In this study, there was no distinction among different lymphocyte types. However, it has been observed a decrease of lymphocytes in Fp group, mainly when there is clinical symptomatology (Mansilla, 2007), what corresponds to the lymphocyte decrease found in spleens of the infected cats. It was possible to understand that the hyperplasia was not associated with the lymphocyte proliferation, whereas there was a relative reduction in the amount of these.
As it is known, tumor cells, such as the leukemia, release of Vascular Endothelial Growth Factor (VEGF) that promotes endothelial proliferation and increased vascularization in the bone marrow (Dias et al., 2002). The latter is a lymphoid organ like the spleen and may, perhaps, explain the VEGF-A protein increment in spleens of FeLV-infected cats.

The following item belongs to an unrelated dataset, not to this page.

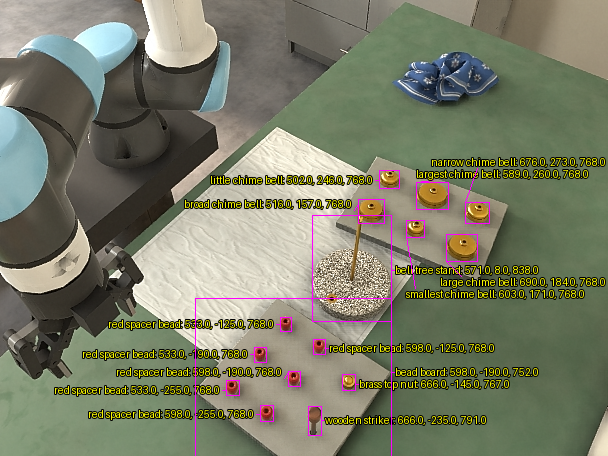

Due to the VEGF-A increase and knowing that this protein is an important factor in angiogenesis during the pathogenic processes, being present in splenomegaly resultant of myeloid leukemia in humans, is understood that the increased weight and volume of the Fp group organs occurred due the possible neovascularization in response to the aforementioned extra medullary hematopoiesis (Liu et al., 2005). Medical parameters suggest the appearance of neovascularization supporting a possible hipertrophy characterized by the connective tissue proliferation.
Even though the FeLV infection causes significant systemic alterations in the spleen, as immunosuppression and anemia, this changes weren’t capable to cause sufficient responses to modify the splenic architecture in the animals under study. Extra medullary erythropoiesis and decreased cellularity of white pulp could have been the spleen response against the condition and the consequent immunosuppression; however, this response wasn’t capable to promote observable structural changes by histomorphometric analysis. The splenomegaly found in the Fp group could be a reflex against the pathologic conditions induced by FeLV infection.